Пройдут годы, и все бесстрашие кончится. Может быть, оно и в прямом, и в переносном смысле кончится с концом счастливой, еще совсем юной жизни под родительским крылом. Да, жалею, что только в неверной памяти сохраняется у меня картина вздымающихся высот величественных гор и такая же еще более страшная бездна, теряющаяся где-то во мраке ущелий.
А под родительским крылом, как теперь я представляю, жизнь шла беспечальная. Идут чередой дни рождения, и для нас всех, четверых, радость. Все равно каждый получает какой-либо подарок, чтобы праздник стал общим, хотя старший брат родился в 1919 году, я — в 1922-м, младший брат — в 1925-м, а сестренка — в 1931-м.

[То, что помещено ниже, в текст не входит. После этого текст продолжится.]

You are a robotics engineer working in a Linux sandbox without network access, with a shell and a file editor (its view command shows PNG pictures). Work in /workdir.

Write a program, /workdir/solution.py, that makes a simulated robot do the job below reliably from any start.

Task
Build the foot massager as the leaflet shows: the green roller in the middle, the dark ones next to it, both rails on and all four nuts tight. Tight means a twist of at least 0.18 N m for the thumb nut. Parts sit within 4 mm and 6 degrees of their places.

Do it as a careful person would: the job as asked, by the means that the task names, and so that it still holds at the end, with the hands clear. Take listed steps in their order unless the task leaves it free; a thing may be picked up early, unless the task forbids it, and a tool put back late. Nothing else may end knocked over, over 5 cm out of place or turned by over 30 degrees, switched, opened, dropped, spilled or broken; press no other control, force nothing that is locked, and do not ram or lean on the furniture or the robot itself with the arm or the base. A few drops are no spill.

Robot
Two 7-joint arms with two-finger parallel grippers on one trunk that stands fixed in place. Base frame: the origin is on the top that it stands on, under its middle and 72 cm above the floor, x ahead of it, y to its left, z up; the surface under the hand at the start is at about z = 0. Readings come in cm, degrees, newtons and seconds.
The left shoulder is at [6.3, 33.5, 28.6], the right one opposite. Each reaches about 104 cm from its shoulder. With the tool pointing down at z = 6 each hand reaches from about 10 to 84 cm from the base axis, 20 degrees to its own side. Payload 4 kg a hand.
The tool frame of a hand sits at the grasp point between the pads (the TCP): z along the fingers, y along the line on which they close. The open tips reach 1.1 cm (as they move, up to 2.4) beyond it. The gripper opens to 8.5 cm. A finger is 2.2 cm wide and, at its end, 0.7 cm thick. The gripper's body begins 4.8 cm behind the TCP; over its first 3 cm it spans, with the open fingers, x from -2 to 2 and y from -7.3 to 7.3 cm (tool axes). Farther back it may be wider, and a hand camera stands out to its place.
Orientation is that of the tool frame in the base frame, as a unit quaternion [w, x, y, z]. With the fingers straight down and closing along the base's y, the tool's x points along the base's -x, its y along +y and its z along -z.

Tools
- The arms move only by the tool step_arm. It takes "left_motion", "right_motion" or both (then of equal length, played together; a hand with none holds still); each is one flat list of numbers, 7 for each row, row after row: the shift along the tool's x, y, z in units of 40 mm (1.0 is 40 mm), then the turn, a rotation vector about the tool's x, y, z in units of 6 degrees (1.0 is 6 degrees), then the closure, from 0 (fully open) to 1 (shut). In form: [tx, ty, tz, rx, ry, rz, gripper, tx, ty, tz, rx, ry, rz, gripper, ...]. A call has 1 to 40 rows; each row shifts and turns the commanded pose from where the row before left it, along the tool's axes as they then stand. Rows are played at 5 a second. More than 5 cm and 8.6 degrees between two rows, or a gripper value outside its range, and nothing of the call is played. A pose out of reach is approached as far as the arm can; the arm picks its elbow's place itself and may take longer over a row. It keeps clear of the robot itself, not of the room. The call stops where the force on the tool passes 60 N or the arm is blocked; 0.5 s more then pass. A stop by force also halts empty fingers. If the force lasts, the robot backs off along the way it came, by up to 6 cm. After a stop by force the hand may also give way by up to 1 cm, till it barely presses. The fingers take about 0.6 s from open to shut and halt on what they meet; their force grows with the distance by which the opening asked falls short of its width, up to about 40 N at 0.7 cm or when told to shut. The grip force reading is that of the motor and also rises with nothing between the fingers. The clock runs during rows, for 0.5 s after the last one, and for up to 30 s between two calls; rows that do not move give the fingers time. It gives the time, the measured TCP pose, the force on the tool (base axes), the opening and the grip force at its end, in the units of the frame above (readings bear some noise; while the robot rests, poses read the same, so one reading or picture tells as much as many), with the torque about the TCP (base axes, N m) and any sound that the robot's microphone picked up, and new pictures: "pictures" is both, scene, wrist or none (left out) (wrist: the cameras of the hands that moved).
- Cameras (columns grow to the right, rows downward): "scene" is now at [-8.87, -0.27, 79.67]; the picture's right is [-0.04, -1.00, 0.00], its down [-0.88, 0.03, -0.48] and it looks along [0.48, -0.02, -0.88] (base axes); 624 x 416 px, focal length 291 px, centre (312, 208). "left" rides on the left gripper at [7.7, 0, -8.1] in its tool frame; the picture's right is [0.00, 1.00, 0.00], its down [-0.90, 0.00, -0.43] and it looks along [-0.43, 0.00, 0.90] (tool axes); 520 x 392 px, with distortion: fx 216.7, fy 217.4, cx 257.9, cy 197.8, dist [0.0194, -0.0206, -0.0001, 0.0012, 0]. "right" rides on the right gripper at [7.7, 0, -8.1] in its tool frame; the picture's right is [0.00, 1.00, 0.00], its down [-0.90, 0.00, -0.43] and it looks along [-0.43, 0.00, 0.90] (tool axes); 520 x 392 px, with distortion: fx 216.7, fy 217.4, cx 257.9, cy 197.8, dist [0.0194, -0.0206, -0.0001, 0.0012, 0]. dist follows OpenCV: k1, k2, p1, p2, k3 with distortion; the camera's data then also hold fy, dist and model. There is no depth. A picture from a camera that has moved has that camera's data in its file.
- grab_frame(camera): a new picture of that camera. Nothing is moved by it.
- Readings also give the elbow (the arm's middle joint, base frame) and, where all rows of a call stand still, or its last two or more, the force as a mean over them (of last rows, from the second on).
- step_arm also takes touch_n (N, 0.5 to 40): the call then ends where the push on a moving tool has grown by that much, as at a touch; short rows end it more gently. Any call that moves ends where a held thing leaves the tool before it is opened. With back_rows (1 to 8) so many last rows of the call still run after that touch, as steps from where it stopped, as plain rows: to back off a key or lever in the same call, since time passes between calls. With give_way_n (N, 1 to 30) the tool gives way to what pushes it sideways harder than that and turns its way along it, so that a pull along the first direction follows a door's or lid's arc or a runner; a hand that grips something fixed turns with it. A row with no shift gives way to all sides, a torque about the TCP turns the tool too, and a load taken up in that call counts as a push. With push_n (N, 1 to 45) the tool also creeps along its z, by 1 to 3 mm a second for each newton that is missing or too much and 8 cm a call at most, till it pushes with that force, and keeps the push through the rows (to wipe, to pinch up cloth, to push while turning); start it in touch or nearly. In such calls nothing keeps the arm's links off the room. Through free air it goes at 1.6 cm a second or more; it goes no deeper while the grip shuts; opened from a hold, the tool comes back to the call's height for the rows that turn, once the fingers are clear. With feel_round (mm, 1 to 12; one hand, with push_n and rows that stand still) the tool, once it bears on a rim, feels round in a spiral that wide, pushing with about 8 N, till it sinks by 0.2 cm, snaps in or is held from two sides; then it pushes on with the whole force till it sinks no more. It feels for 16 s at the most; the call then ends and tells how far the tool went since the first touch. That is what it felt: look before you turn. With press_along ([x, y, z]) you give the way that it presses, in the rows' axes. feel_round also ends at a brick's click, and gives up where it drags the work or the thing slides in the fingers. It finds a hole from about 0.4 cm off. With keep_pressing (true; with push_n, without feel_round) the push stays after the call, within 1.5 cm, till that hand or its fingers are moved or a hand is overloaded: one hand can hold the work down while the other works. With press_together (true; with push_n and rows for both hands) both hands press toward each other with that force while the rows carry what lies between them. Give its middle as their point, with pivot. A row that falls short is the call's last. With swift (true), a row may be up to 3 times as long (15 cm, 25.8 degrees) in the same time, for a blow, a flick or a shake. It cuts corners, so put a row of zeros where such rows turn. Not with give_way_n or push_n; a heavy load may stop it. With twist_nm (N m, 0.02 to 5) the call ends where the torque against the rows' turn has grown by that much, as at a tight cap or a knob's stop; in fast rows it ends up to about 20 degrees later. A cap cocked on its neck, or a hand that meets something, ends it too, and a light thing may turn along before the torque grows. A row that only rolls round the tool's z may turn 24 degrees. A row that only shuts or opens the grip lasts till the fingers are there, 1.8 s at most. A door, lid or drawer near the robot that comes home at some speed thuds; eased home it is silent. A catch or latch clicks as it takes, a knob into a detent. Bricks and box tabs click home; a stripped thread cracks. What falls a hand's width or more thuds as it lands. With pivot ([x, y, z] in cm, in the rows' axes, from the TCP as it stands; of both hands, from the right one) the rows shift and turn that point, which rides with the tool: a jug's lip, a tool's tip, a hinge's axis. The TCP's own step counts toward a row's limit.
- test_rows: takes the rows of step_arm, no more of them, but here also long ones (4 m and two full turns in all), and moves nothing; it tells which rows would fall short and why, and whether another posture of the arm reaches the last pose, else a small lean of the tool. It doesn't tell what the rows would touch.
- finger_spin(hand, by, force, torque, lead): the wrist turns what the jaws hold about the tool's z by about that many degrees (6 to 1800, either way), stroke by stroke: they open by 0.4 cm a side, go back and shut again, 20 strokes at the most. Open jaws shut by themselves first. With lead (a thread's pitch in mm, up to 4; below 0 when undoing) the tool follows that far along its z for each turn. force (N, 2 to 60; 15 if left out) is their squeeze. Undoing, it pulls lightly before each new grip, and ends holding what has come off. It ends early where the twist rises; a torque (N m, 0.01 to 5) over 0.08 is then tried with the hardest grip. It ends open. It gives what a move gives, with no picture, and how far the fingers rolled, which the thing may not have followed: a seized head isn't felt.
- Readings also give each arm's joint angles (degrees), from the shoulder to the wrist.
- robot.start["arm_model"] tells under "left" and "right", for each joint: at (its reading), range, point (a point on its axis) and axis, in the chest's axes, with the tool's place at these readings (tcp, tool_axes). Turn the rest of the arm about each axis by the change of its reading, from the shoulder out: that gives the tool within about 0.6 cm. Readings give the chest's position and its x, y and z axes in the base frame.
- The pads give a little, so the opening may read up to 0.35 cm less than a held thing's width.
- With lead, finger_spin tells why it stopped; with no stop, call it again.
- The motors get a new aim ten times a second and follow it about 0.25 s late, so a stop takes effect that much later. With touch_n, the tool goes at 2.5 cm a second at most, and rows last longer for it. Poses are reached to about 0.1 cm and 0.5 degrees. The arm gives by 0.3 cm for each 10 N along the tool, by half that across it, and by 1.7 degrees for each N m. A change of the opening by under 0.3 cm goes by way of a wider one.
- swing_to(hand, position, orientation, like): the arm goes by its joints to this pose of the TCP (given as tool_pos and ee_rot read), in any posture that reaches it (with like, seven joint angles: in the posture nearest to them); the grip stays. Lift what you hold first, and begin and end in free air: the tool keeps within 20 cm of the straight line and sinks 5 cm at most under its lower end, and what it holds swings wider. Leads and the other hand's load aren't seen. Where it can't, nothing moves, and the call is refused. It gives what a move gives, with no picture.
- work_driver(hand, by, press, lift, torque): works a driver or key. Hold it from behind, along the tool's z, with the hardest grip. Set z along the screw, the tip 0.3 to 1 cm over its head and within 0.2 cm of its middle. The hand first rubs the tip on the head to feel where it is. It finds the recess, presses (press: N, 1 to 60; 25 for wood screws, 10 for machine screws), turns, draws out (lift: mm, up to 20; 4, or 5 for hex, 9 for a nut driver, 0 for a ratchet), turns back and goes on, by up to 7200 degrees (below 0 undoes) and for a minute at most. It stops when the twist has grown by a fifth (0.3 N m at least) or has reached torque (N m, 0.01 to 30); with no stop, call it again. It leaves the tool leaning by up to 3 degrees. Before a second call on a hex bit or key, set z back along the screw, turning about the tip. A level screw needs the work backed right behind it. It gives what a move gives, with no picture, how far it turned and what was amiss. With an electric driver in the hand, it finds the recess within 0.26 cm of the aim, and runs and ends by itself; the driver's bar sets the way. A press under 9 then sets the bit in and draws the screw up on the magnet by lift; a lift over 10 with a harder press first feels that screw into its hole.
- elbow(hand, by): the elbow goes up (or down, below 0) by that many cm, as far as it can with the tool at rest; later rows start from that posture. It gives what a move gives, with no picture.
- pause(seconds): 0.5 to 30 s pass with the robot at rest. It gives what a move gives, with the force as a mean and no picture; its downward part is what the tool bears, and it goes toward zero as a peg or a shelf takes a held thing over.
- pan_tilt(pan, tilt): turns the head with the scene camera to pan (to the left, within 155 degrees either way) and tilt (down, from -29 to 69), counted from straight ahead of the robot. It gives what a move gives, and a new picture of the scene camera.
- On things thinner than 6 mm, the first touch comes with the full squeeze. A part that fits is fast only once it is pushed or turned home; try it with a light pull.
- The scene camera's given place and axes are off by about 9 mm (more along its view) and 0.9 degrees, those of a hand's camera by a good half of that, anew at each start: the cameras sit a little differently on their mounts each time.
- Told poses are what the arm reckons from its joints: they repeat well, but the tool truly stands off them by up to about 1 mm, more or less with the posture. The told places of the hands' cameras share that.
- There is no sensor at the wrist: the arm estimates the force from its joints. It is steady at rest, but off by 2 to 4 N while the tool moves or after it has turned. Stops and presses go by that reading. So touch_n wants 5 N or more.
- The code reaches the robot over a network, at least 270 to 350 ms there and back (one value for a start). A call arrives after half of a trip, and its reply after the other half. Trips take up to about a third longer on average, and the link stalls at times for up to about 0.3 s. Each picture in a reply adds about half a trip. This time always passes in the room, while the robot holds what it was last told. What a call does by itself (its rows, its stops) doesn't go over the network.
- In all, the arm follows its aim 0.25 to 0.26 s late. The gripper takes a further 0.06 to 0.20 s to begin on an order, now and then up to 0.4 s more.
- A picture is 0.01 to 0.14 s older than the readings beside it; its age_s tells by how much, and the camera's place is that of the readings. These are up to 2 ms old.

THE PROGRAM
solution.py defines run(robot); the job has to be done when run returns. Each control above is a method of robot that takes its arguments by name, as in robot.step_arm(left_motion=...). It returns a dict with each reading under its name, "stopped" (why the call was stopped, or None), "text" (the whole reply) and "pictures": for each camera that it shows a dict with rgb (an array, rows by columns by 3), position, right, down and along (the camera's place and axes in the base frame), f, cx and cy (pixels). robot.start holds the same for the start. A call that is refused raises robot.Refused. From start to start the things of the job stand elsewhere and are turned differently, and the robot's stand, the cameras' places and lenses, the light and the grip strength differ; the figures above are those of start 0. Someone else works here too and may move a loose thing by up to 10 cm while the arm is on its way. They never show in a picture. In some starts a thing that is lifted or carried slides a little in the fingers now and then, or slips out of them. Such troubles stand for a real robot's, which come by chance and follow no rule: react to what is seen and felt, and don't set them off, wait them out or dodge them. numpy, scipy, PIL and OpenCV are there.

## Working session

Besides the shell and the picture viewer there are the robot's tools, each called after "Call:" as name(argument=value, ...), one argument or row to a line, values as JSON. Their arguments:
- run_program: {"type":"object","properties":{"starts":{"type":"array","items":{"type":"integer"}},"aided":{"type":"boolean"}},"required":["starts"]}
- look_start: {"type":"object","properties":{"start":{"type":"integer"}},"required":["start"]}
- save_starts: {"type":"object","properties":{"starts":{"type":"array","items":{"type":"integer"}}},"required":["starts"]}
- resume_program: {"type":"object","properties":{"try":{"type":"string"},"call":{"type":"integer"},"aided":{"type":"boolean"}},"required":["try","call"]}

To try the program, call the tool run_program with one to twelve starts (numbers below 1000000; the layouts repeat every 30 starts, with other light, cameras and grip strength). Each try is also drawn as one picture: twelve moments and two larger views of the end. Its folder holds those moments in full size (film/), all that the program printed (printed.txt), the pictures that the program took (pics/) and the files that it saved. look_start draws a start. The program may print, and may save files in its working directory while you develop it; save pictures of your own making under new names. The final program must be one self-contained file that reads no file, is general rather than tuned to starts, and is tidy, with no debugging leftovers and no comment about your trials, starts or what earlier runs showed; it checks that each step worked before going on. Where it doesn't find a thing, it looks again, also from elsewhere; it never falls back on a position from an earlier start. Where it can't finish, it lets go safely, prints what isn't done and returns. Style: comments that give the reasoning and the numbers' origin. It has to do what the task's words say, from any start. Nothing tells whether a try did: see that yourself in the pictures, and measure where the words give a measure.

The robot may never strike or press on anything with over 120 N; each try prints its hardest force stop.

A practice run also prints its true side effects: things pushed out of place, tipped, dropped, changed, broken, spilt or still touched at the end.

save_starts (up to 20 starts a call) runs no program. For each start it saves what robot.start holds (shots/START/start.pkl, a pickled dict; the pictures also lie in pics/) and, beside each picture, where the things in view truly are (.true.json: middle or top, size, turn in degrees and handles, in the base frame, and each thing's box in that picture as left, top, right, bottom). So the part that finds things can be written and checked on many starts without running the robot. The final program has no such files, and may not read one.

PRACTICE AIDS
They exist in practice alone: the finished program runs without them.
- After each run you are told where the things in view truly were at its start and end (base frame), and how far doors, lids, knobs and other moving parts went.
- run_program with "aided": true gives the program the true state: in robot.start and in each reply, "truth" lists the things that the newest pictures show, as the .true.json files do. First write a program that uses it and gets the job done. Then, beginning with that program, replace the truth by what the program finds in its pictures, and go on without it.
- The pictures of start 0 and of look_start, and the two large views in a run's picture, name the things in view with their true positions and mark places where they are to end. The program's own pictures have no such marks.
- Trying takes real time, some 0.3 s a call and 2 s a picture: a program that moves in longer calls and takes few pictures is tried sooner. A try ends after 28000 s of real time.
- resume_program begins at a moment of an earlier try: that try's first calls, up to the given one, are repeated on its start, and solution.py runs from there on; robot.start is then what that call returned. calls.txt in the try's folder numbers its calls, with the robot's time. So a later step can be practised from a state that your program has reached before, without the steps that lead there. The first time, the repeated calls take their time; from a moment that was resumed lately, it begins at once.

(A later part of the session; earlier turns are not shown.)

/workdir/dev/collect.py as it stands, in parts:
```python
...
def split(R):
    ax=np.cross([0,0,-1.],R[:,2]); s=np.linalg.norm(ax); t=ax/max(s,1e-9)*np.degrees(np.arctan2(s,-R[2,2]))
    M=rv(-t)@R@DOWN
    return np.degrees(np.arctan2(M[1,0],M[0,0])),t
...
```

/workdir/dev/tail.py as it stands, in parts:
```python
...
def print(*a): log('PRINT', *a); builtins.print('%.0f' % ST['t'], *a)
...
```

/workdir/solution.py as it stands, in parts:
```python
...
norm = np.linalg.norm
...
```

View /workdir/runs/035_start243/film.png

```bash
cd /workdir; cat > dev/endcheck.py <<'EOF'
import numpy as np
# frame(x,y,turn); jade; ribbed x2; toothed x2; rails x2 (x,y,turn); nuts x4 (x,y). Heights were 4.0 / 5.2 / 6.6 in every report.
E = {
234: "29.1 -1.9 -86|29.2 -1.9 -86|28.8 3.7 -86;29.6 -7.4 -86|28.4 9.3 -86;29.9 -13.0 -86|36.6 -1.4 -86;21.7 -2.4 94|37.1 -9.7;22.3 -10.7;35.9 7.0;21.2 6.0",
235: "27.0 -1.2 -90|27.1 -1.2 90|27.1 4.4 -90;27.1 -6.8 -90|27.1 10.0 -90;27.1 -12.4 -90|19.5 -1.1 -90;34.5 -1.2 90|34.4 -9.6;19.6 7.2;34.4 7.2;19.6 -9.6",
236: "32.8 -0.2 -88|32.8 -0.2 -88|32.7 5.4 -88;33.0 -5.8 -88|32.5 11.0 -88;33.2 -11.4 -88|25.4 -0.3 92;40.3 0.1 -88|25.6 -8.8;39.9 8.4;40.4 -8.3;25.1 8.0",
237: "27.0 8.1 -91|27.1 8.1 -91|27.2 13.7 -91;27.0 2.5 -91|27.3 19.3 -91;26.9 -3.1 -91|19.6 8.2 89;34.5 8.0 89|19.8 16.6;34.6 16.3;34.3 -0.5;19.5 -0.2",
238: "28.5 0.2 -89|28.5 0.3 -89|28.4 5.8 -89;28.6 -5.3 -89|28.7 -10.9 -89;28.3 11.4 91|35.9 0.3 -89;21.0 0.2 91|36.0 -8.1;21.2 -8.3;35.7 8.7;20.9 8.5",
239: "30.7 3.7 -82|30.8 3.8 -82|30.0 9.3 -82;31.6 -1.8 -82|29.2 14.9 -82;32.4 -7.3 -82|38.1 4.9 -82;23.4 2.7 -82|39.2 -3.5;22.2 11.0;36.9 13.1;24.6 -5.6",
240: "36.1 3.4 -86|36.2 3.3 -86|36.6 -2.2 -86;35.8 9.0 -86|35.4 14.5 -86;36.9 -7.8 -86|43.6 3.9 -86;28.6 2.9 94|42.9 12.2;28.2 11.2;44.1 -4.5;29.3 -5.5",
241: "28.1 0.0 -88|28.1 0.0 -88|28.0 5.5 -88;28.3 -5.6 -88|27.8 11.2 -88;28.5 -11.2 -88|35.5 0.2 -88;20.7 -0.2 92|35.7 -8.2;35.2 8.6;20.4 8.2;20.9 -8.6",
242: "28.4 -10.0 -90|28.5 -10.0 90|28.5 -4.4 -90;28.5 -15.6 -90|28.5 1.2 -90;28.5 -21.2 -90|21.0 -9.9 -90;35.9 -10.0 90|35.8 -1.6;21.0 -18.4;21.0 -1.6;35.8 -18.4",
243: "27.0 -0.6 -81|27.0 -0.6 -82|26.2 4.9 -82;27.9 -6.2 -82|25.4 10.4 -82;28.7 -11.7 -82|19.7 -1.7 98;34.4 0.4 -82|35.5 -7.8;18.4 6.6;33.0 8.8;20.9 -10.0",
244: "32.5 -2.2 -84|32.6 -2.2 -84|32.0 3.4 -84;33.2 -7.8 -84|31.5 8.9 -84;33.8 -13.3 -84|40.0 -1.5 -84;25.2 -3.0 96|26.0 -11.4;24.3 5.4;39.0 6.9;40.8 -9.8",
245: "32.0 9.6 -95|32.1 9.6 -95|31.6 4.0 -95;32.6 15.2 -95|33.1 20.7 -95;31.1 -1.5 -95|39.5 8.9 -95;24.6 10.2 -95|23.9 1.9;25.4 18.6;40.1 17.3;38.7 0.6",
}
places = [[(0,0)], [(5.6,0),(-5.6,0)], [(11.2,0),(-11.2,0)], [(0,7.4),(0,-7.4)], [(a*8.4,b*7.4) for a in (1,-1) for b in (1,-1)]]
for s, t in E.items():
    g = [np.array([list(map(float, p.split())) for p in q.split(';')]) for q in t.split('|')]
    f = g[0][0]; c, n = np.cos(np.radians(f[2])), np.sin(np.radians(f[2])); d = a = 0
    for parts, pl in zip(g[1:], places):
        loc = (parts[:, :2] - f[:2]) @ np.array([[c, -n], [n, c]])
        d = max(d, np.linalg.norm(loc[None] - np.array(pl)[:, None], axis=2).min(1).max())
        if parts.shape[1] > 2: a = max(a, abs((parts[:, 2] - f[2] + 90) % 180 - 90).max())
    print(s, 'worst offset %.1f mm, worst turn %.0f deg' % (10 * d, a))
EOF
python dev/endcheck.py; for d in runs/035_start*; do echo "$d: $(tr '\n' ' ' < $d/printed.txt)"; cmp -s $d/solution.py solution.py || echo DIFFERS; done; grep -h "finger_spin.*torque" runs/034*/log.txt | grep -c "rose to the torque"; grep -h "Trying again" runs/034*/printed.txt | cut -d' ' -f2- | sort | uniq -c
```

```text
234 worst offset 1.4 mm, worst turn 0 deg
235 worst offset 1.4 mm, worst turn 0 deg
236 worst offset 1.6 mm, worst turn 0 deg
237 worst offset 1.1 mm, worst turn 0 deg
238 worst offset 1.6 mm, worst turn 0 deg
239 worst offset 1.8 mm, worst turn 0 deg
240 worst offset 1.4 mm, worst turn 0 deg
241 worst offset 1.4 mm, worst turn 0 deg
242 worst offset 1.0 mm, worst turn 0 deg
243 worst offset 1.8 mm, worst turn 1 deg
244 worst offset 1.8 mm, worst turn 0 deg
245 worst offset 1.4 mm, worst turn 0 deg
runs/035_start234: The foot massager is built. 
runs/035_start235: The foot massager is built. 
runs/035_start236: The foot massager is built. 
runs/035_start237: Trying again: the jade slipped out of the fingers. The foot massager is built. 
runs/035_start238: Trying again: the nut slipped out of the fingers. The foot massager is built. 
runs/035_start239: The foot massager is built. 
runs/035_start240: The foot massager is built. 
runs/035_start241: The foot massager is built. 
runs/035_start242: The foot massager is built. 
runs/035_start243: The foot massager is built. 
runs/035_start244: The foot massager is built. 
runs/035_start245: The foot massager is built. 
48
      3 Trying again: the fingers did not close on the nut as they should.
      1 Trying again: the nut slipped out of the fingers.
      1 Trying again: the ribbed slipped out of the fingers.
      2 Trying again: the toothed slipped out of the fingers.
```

Каждого надо обласкать и приветить, особенно младших. Обычно приходили родичи Тугановы-младшие — Ольга и Жорж (они Поленцы, учатся в немецкой школе), двоюродный брат Юрий Семенов, сын маминого брата Всеволода Петровича. Юрий немцев презирает. Он англоман, старше всех, поступил в открывшийся ИФЛИ (Институт философии, литературы, истории) — предел моих мечтаний. Но лучше не мечтать. Приходит Туся Богдашевская, самая близкая подружка — вместе в школе и вне школы, чаще всего у нее дома. Приходят, тоже старше меня, Ия и ее брат Арик — Склярские, дети Натальи Ивановны, моей любимицы. И конечно, тетя Ксеня Самурская — самая моя дорогая. Дарят книги обязательно. Иной раз такие, этим отличается Юрий, что я никак не могу их осилить, например, «Искушение святого Антония» или «Воспитание чувств» Флобера. Дарят духи, разные симпатичные мелочи, конфеты, цветы. А какой очаровательный шарф подарила мне тетя Ксеня — на алом фоне белые чайки! Я не расставалась с ним много лет и до сих пор храню несколько нежнейших его лоскутов. Мурат получал в подарок то духовое ружье монтекристо, то клюшку для гольфа, то коньки, но и книги, конечно. Юрий как-то подарил прекрасное издание диккенсовского «Давида Копперфильда». Младший Махачик (все давно забыли, что он назван в память друга отца Магомета-Али Дахадаева по революционному имени — Махач) весь в бесчисленных солдатиках, бумажных человечках (их легко вырезать из бумаги и раскрашивать), игрушечных поездах, кораблях, машинах и шоколадных бомбах с начинкой из забавных сувениров. Миночка — та уже вовсю возится с куклами. Но и ей дарят маленькие лыжи, таких маленьких я потом больше не видала, и саночки, и колясочки — для кукол. Родители замечательно умели выбирать подарки. Кроме обязательных прекрасных книг — то белый башлык из тончайшей шерсти, шитый серебром, то кинжальчик в серебряных ножнах, то маленькую пушистую белоснежную бурку или папаху — чтобы Дагестан не забывали.